There is a non-parametric test using matched pairs that allows you to see if the location of the population is different in the different situations. This test is the Wilcoxon Signed Ranks Test. To understand the basis of this test, think about a group of subjects who are tested under two sets of conditions, A and B. Subtract the test score under B from the test score under A for each subject. Rank the subjects by the absolute size of that difference, and look to see if those who scored better under A are mostly lumped together at one end of your ranking. If most of the biggest absolute differences belong to subjects who scored higher under one of the sets of conditions, then the subjects probably perform differently under A than under B.

The details of how to perform this test were published by Frank Wilcoxon in 1945 1 . Wilcoxon found a method to find out if the subjects who scored better under one of the sets of conditions were lumped together or not. He also found the sampling distribution needed to test hypotheses based on the rankings.
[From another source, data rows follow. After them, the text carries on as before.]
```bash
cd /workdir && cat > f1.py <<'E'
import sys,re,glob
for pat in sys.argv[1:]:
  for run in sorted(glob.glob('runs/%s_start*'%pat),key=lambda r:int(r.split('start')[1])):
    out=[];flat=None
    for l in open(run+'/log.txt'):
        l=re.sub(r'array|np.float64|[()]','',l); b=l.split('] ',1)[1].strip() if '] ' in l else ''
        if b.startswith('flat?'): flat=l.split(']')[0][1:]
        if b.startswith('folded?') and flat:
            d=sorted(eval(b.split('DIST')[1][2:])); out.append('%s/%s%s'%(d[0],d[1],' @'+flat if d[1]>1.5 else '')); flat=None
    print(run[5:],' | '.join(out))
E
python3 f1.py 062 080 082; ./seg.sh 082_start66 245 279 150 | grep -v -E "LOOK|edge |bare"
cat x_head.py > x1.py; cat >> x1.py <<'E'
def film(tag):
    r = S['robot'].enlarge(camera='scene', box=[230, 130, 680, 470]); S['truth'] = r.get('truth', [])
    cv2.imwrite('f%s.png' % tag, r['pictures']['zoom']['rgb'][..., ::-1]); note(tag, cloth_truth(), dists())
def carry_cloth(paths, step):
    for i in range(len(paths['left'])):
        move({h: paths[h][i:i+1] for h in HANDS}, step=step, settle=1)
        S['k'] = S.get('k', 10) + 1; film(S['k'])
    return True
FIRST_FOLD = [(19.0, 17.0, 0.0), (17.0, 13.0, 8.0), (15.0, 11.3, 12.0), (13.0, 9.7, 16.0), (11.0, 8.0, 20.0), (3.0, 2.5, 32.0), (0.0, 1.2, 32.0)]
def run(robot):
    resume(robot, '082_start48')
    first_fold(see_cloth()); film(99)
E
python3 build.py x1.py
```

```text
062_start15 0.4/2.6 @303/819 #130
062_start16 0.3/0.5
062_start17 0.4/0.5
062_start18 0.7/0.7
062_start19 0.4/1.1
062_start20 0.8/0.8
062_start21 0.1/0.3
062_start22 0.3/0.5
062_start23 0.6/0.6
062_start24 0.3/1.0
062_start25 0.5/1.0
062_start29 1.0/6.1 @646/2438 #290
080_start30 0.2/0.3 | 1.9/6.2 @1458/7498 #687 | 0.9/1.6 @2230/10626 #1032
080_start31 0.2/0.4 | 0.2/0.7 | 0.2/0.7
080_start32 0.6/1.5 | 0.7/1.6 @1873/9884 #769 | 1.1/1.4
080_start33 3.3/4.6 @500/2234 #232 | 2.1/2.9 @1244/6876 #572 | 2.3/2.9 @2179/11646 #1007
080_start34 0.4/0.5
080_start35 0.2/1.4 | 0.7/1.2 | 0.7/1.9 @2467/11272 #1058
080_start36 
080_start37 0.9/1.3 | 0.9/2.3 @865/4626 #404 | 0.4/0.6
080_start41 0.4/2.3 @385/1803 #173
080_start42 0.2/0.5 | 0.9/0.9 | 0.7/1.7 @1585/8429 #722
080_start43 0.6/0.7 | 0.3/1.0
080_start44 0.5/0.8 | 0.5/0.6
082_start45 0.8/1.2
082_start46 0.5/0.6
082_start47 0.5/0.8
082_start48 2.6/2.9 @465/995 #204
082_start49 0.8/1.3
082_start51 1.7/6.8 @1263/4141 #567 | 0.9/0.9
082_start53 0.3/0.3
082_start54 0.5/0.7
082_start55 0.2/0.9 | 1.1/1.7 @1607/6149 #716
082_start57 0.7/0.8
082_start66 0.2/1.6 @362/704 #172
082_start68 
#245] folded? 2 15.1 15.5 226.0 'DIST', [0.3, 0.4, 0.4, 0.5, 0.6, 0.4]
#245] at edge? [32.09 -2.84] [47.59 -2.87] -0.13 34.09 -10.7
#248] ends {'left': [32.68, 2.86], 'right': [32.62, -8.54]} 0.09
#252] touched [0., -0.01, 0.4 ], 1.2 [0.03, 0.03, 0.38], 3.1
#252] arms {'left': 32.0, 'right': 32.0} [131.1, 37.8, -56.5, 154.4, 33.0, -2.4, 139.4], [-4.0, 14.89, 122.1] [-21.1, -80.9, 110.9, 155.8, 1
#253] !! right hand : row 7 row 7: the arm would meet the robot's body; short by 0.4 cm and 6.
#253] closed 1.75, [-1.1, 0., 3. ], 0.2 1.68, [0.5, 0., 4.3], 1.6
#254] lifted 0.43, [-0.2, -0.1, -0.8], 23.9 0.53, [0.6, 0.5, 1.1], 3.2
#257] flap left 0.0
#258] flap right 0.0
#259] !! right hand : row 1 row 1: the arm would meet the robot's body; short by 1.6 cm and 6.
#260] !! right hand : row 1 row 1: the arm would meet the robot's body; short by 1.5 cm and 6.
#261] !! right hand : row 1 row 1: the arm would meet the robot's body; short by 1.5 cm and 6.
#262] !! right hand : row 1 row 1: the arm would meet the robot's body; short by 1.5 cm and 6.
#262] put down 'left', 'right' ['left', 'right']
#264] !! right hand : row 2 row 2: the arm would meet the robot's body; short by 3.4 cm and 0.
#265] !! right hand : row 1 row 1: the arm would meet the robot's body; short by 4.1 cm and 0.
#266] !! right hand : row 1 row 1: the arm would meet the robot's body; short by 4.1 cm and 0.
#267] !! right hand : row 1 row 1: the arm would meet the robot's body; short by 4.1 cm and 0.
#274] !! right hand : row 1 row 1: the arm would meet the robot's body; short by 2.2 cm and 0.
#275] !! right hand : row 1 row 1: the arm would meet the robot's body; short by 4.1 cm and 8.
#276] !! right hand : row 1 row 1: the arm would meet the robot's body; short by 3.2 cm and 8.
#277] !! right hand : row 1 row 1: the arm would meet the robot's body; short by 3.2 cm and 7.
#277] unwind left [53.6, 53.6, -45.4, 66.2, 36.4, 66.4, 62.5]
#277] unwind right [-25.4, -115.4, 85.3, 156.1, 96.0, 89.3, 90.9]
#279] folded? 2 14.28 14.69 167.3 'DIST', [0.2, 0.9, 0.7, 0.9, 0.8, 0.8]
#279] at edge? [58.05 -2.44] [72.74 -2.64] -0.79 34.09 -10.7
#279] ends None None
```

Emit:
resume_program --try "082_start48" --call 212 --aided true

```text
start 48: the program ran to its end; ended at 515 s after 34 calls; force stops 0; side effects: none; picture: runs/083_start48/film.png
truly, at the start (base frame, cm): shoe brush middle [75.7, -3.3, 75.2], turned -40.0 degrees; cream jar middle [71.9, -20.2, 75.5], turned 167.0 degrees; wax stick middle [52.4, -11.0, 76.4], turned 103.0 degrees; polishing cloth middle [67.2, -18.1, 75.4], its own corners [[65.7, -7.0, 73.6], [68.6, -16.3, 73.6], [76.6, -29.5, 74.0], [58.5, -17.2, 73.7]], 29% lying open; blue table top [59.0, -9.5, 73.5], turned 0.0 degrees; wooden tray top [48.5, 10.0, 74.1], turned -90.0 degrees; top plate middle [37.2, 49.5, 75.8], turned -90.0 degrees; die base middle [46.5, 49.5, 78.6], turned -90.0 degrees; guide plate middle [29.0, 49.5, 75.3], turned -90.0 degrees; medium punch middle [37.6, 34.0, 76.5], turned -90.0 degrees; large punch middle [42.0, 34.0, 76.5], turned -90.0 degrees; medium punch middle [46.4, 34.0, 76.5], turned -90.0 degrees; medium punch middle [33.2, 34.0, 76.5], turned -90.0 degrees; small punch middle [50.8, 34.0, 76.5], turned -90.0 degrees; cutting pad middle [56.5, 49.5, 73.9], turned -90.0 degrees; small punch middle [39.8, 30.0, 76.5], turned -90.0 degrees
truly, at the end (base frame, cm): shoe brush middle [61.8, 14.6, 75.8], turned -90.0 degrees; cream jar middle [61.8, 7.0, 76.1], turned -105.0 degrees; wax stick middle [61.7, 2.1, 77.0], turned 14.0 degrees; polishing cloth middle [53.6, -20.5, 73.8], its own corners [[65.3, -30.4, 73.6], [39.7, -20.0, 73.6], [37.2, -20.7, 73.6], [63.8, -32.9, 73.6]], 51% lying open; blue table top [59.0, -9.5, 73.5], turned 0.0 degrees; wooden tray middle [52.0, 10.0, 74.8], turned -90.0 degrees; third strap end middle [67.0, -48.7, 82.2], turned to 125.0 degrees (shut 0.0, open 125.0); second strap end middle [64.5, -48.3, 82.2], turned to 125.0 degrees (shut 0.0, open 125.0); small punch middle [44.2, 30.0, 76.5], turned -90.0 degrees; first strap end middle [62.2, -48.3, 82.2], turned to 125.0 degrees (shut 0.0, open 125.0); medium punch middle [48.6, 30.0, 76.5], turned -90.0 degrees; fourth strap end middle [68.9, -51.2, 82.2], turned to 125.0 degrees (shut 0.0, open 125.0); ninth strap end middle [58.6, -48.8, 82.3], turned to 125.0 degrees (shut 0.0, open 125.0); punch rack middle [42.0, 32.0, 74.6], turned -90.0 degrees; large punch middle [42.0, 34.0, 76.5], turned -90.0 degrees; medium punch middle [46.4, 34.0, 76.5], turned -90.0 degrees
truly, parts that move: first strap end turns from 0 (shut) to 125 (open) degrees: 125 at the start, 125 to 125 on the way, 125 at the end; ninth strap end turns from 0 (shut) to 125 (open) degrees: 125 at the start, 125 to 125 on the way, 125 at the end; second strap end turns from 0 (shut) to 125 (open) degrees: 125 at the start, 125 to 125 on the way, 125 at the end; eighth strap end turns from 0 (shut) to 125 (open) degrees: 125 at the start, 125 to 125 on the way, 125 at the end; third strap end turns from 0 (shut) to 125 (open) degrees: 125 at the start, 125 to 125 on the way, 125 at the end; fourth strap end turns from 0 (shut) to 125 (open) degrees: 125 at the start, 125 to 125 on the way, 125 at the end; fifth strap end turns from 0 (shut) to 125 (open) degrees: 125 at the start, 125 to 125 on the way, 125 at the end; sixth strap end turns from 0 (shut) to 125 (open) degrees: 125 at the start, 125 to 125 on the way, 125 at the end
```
To use Wilcoxon's test, collect a sample of matched pairs. For each subject, find the difference in the outcome between the two sets of conditions and then rank the subjects according to the absolute value of the differences. Next, add together the ranks of those with negative differences and add together the ranks of those with positive differences. If these rank sums are about the same, then the subjects who did better under one set of conditions are mixed together with those who did better under the other condition, and there is no difference. If the rank sums are far apart, then there is a difference between the two sets of conditions.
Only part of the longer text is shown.